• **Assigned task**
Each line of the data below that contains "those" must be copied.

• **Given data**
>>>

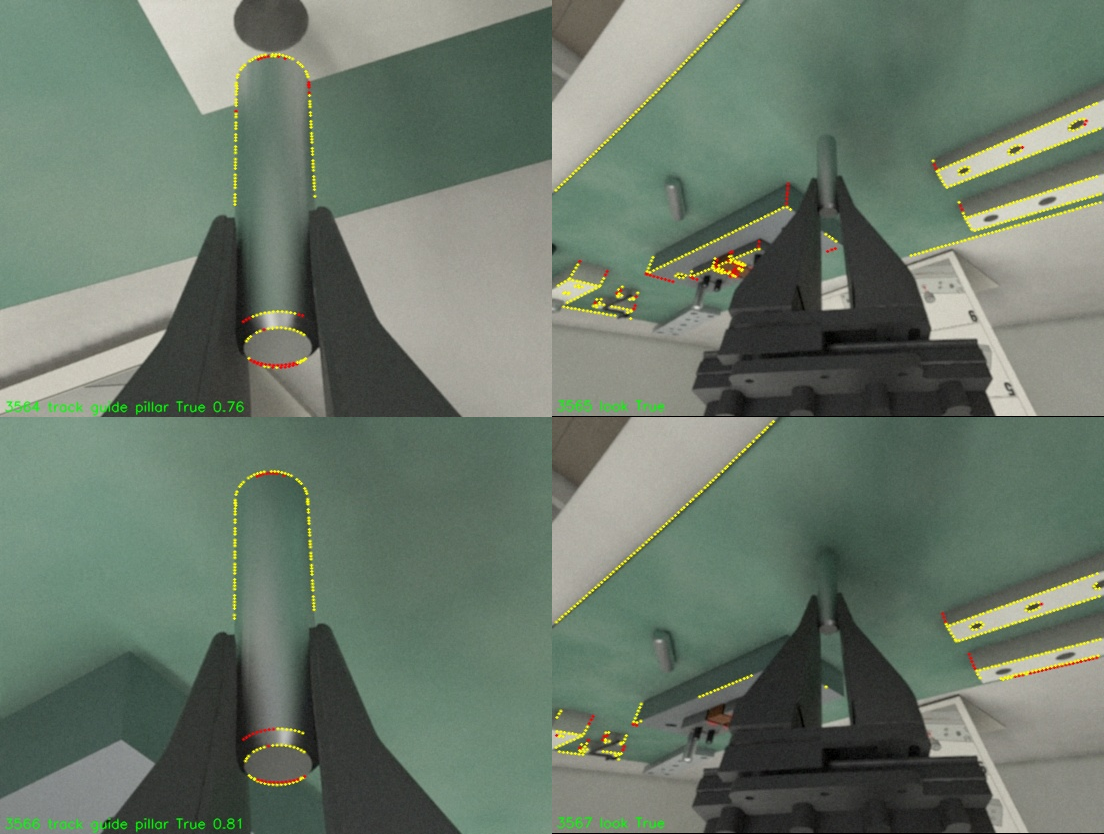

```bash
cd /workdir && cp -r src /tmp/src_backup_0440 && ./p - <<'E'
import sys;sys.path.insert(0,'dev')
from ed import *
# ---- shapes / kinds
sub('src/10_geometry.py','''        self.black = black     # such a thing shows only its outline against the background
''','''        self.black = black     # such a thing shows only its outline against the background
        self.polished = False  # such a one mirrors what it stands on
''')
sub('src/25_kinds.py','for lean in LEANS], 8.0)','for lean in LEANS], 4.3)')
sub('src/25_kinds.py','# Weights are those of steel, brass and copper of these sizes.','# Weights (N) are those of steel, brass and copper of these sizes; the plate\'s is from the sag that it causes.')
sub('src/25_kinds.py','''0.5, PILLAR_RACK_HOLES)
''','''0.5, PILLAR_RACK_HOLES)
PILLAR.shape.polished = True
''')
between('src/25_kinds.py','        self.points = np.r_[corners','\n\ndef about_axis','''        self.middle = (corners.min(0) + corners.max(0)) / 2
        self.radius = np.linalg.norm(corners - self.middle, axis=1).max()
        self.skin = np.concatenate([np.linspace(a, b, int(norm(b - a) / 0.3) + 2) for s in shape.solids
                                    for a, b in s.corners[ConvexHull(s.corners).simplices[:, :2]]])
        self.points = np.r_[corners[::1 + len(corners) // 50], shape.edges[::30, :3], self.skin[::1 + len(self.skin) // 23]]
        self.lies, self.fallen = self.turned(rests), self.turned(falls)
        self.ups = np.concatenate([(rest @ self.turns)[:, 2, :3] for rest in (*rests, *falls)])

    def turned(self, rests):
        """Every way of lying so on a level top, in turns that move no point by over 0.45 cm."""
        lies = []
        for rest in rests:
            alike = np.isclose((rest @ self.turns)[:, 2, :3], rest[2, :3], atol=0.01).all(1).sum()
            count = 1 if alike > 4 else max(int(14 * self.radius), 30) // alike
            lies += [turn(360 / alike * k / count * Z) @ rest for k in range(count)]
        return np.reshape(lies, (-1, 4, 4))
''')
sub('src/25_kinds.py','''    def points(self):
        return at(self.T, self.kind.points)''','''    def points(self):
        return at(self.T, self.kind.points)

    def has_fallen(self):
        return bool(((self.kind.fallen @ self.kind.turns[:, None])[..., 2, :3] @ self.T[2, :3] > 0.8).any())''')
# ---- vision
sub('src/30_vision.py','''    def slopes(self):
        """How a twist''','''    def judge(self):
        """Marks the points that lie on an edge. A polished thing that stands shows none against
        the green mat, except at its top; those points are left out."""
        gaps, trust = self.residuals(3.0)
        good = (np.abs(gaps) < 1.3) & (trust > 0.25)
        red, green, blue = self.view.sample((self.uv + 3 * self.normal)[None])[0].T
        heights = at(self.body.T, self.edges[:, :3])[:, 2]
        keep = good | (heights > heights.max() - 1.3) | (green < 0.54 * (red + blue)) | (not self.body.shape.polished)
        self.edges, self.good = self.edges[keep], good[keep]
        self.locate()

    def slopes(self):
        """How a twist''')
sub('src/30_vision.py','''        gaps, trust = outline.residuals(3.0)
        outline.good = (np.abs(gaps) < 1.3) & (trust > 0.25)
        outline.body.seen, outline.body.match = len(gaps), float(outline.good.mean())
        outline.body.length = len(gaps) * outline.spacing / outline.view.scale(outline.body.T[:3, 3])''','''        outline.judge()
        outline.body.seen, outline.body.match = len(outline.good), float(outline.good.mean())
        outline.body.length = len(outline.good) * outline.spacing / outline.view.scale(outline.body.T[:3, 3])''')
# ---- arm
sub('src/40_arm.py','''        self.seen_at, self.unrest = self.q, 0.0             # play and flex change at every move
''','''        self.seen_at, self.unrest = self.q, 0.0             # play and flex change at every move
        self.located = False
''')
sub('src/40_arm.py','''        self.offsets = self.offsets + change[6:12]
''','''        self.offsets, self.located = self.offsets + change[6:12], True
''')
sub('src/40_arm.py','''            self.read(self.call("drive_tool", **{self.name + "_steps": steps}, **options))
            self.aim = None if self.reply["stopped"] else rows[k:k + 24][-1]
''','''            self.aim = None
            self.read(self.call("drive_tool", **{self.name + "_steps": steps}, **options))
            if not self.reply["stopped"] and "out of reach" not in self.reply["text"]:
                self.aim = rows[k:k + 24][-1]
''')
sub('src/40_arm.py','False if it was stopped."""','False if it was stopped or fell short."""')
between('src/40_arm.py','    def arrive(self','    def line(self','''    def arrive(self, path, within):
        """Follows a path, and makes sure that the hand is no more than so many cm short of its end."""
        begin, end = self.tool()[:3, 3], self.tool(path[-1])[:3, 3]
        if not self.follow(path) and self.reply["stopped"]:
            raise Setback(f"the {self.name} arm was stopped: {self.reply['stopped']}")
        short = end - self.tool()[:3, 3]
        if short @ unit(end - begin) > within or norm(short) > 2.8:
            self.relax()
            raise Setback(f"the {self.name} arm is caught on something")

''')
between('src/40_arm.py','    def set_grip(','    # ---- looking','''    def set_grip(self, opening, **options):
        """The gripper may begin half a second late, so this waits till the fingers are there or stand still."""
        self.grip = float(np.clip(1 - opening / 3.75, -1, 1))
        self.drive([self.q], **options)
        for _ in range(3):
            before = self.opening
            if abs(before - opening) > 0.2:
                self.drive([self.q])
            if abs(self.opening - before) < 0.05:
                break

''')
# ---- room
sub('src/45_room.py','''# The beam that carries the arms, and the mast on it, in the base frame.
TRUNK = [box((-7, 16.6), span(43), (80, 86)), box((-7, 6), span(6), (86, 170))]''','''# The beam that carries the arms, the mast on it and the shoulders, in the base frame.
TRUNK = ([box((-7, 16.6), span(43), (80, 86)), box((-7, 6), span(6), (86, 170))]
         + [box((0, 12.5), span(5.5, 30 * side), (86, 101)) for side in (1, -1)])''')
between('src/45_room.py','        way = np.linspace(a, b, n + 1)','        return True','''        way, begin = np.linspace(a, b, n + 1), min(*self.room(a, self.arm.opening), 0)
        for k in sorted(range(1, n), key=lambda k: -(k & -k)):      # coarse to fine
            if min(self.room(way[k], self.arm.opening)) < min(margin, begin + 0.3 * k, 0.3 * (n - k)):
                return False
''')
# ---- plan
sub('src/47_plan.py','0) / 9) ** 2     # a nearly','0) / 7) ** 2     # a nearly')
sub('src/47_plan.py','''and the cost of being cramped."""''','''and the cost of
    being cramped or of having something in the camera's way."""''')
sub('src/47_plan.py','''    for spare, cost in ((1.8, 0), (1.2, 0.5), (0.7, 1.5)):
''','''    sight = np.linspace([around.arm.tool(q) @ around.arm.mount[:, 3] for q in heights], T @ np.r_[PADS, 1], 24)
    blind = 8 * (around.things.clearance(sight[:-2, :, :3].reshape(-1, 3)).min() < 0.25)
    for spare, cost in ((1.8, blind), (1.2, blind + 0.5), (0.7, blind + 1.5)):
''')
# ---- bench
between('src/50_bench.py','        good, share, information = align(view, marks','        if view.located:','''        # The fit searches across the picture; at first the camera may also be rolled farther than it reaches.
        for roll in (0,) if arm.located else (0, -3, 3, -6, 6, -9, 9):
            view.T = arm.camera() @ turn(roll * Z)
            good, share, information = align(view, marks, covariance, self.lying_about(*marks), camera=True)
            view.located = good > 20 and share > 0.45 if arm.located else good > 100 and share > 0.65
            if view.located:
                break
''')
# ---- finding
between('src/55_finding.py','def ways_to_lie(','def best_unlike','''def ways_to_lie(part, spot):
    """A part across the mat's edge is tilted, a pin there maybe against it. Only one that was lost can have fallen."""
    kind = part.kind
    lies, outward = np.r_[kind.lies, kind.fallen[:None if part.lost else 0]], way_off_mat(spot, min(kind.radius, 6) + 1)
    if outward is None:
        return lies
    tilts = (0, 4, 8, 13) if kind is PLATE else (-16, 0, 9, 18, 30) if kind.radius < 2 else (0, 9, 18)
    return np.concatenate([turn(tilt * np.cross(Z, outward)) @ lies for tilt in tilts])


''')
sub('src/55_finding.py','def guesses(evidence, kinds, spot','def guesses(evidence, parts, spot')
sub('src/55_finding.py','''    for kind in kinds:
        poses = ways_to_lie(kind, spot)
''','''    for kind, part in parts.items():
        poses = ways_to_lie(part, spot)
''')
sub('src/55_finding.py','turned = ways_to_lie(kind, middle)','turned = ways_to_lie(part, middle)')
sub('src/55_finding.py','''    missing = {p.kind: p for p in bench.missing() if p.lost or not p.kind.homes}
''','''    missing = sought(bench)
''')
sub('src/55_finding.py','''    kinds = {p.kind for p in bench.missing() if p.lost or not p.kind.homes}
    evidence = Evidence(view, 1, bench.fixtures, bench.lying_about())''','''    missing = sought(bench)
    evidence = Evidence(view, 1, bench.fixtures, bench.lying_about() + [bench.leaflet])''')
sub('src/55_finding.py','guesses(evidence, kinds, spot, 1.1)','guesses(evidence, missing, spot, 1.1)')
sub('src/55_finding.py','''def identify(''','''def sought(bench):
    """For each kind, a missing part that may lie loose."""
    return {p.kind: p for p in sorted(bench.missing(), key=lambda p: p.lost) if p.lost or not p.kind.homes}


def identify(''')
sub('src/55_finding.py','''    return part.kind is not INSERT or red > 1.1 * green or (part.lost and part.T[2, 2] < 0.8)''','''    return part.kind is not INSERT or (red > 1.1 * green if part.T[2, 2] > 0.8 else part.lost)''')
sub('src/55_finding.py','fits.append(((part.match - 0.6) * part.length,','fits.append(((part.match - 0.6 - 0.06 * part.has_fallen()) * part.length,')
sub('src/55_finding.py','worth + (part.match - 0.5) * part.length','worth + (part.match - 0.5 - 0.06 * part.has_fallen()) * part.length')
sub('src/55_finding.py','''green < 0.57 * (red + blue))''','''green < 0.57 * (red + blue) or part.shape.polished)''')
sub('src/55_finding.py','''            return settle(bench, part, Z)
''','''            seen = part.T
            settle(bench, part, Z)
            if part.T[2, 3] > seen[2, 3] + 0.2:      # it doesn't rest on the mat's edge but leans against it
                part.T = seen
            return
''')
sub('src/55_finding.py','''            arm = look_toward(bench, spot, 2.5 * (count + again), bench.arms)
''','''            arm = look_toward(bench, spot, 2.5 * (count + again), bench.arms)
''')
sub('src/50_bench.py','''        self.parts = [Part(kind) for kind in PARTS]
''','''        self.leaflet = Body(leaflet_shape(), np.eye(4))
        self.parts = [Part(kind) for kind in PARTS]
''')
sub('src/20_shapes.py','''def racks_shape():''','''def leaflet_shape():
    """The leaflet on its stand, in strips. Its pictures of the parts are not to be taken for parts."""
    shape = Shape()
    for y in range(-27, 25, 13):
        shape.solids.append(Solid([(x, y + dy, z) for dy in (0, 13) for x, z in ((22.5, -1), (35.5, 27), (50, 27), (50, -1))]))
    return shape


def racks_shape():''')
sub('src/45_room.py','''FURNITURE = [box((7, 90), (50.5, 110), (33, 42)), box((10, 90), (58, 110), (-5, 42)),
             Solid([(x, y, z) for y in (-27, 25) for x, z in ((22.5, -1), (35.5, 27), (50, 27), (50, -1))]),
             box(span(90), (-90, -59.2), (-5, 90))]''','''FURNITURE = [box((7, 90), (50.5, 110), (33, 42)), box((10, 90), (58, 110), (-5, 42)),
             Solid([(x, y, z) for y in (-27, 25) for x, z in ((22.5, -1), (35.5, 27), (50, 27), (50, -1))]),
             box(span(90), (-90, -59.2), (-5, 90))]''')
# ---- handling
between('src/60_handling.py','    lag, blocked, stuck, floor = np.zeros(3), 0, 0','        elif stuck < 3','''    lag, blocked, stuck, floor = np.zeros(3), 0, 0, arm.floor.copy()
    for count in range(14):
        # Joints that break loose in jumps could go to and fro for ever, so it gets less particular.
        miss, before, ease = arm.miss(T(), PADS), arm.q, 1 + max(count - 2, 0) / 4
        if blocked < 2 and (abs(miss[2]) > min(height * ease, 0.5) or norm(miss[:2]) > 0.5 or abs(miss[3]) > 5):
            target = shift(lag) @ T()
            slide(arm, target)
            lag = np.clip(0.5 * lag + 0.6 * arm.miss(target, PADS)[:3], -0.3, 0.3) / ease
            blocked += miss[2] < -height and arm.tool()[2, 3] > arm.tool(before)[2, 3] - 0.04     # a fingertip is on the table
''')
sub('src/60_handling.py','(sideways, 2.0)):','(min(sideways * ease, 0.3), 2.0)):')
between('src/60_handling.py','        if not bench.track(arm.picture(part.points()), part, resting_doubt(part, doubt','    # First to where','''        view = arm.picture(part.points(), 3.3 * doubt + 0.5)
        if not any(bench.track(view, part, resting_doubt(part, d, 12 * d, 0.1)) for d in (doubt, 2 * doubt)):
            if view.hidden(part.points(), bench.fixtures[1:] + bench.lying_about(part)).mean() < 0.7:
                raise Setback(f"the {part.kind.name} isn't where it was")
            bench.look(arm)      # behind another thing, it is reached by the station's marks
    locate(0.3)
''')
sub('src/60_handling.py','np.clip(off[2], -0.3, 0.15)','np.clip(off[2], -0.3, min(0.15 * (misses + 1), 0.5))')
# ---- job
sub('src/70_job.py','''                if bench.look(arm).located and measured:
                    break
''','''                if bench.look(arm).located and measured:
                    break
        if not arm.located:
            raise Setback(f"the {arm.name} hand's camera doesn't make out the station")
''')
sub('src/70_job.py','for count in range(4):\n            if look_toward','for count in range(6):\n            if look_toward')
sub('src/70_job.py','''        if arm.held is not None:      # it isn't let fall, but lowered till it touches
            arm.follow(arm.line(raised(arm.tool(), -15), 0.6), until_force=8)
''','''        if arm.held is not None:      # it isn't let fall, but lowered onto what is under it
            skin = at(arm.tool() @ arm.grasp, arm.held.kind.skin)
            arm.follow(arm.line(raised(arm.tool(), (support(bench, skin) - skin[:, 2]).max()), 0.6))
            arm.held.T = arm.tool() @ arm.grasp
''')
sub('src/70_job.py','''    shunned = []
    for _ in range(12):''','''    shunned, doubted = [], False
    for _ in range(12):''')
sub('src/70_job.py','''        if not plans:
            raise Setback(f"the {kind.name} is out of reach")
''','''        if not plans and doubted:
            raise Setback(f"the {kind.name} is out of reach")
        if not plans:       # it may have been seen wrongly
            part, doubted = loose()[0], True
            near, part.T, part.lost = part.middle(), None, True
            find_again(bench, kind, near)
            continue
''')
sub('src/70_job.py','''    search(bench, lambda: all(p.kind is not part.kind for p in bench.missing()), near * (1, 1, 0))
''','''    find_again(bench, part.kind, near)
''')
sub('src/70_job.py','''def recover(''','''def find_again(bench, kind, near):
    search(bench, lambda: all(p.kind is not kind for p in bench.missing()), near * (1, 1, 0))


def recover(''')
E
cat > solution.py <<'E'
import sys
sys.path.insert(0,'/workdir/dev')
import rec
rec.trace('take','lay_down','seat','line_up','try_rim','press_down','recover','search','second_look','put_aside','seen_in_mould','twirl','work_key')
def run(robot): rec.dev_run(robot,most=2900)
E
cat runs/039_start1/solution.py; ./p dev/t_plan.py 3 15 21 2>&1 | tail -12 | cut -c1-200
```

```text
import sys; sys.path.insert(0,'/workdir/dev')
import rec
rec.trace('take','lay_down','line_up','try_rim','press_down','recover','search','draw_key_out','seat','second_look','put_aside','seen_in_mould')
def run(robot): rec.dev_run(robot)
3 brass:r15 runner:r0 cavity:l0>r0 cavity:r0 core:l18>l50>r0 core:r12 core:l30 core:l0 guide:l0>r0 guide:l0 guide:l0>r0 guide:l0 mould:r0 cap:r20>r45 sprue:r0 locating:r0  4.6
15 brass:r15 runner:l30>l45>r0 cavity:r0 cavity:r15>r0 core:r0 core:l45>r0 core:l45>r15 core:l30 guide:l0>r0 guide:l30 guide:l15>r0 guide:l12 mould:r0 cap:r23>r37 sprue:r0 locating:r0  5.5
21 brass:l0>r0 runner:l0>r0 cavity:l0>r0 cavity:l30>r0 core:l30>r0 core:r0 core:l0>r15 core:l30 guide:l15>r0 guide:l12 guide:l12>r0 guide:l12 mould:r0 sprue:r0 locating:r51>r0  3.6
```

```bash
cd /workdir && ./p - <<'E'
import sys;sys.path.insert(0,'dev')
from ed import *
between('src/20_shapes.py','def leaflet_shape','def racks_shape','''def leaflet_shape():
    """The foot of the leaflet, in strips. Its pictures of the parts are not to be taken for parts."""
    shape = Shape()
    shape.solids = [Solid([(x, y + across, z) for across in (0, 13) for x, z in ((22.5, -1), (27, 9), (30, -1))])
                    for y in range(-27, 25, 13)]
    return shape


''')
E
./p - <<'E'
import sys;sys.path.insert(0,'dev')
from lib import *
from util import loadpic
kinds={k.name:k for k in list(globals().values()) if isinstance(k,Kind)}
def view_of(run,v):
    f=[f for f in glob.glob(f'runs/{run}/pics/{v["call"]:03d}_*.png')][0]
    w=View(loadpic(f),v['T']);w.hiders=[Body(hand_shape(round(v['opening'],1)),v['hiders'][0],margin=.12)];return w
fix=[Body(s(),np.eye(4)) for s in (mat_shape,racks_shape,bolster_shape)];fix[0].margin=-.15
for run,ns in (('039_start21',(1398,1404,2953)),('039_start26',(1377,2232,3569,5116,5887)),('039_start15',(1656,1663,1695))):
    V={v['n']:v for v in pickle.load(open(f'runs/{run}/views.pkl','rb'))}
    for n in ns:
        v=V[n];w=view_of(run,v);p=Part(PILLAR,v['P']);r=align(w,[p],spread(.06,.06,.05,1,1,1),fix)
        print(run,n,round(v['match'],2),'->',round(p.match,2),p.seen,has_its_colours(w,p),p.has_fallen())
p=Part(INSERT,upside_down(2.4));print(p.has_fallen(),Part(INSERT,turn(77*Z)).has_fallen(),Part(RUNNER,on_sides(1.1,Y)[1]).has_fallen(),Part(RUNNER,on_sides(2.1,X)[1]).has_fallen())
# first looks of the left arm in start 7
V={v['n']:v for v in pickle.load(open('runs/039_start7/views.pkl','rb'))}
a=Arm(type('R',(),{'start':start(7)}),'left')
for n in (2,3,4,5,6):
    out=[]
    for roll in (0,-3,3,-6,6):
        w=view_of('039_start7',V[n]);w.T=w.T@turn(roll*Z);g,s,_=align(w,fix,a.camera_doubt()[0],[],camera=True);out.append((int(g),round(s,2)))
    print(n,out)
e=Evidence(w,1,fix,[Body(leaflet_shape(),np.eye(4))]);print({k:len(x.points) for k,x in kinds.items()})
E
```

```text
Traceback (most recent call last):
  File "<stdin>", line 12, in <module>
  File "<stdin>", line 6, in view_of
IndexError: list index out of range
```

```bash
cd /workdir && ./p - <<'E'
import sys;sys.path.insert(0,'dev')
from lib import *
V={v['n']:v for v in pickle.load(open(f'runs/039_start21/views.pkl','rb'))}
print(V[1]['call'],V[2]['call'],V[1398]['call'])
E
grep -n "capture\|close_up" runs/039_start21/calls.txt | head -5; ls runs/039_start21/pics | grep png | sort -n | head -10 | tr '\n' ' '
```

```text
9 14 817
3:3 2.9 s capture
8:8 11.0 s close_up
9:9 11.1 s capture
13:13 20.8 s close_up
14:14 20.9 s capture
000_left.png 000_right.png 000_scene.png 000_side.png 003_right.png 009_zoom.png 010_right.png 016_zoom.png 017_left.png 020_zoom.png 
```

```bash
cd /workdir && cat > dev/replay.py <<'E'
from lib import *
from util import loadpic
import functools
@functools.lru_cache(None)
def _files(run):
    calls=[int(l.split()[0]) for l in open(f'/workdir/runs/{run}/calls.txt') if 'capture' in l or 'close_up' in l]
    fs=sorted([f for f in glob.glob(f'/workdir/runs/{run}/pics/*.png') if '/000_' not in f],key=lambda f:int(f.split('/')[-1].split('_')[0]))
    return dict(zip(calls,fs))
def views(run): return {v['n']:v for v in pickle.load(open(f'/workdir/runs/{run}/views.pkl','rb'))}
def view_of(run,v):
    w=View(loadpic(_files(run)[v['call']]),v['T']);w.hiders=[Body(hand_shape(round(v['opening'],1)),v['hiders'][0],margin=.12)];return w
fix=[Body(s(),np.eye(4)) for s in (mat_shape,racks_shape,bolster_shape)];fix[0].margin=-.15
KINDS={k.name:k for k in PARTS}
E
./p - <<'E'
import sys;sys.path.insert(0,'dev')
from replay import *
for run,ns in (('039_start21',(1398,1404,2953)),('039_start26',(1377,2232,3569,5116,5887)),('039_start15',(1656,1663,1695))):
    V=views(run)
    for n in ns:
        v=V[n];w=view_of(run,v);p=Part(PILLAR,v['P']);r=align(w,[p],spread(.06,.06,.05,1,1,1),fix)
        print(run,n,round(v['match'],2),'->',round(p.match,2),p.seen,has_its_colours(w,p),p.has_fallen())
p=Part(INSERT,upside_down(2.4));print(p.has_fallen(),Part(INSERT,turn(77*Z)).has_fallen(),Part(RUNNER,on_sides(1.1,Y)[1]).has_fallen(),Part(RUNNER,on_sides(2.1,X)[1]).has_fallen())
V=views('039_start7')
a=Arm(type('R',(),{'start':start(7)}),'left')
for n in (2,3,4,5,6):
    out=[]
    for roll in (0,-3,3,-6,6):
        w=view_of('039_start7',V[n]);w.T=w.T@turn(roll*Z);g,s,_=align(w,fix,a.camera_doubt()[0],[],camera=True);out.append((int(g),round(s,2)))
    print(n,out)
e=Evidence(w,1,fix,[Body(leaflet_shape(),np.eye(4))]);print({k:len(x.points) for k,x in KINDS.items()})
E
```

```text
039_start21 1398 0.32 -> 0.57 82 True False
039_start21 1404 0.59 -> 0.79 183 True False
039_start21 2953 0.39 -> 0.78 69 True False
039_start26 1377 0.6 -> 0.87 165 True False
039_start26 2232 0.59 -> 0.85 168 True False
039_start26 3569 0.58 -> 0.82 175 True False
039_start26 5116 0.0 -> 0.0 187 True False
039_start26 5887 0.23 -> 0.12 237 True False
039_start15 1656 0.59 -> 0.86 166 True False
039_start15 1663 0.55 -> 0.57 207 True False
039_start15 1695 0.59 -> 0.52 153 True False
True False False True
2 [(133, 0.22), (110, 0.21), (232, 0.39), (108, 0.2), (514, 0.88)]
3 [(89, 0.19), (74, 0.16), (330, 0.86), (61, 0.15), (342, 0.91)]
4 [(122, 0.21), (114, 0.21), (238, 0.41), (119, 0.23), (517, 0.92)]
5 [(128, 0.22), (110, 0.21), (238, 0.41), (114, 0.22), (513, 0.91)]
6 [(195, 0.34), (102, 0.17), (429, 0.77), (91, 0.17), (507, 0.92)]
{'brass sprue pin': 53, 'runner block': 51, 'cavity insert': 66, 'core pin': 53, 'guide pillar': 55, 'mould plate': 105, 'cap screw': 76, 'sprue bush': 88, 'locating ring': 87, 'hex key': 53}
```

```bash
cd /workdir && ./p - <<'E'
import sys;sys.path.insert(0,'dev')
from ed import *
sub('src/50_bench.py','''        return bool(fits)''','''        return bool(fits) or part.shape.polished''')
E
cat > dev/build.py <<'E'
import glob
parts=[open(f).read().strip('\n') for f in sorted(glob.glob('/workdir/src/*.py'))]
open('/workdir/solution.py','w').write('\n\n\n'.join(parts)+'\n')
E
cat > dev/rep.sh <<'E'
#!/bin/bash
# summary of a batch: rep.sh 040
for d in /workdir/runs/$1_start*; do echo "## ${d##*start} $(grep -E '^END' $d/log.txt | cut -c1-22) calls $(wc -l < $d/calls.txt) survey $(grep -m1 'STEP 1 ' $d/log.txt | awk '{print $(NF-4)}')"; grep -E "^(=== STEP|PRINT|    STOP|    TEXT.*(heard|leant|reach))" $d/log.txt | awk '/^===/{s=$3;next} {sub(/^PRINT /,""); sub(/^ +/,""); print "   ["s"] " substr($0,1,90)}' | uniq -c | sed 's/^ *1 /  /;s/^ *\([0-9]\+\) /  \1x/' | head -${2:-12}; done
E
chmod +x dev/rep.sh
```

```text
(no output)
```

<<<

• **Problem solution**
sub('src/25_kinds.py','# Weights are those of steel, brass and copper of these sizes.','# Weights (N) are those of steel, brass and copper of these sizes; the plate\'s is from the sag that it causes.')
        the green mat, except at its top; those points are left out."""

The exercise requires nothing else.